Downing Street Press Secretary
- In office 1979 – 28 November 1990
- Prime Minister: Margaret Thatcher
- Preceded by: Henry James
- Succeeded by: Gus O'Donnell

Personal details
- Born: 21 June 1932 Halifax, England
- Died: 24 February 2023 (aged 90) Caterham, England
- Spouse: Nancy Hoyle ​ ​(m. 1956; died 2017)​
- Children: 1
- Education: Hebden Bridge Grammar School; Bradford Technical College;
- Occupation: Civil servant; journalist;
- Awards: Knight Bachelor (1990)

= Bernard Ingham =

British civil servant and writer (1932–2023)

Sir Bernard Ingham (21 June 1932 – 24 February 2023) was a British journalist and civil servant. He was Margaret Thatcher's chief press secretary throughout her time as Prime Minister of the United Kingdom from 1979 to 1990.

==Background==
Ingham was born in Halifax and was raised in Hebden Bridge, in the West Riding of Yorkshire. He left school at the age of 16 to join the Hebden Bridge Times newspaper, for which he continued to write until 2013. He attended Bradford Technical College on day release as part of the studies required to qualify for the Certificate of Training for Junior Journalists, which he described as being "taken rather seriously in early post-war Britain".

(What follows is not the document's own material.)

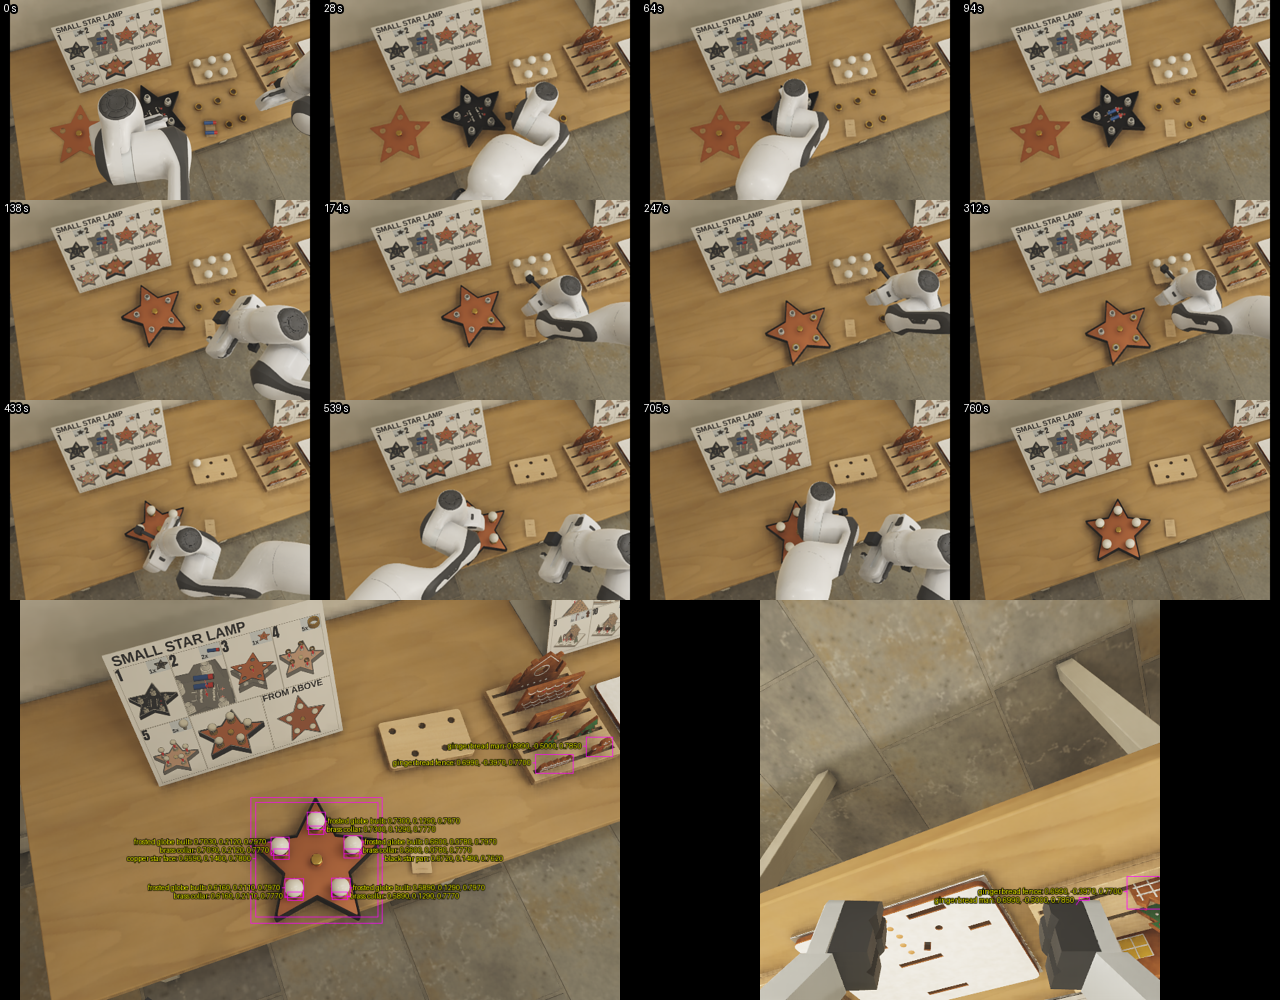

Ingham worked for the Yorkshire Evening Post, the Yorkshire Post, latterly as Northern industrial correspondent (1952–1961), and The Guardian (1962–1967). While a reporter at the Yorkshire Post, Ingham was an active member of the National Union of Journalists and vice-chairman of its Leeds branch. He is also likely to have been the anonymous and aggressively anti-Conservative columnist "Albion" for the Leeds Weekly Citizen, a Labour Party publication, from 1964 to 1967.

In 1967, Ingham joined the Civil Service, working as a press and public relations officer and director of Information in various Government departments, including the National Board For Prices and Incomes (1967) and the Department of Energy, 1974–77, where he also served as Under-Secretary in the Energy Conservation Division, 1978–79.

Ingham's father was a Labour Party councillor for Hebden Royd Town Council, and he was himself a member of the Labour Party until he joined the Civil Service. Ingham contested the then safe Conservative Moortown ward of Leeds City Council in the 1965 council elections for the Labour Party, having been nominated by the Fabian Society.

==Press secretary to Margaret Thatcher==
Ingham spent 11 years as Margaret Thatcher's chief press secretary in No. 10 Downing Street when she was Prime Minister. In 1979–90 he was also head of the Government Information Office. In the course of his civil service career, he was also press secretary to Barbara Castle, Robert Carr, Maurice Macmillan, Lord Carrington, Eric Varley and Tony Benn.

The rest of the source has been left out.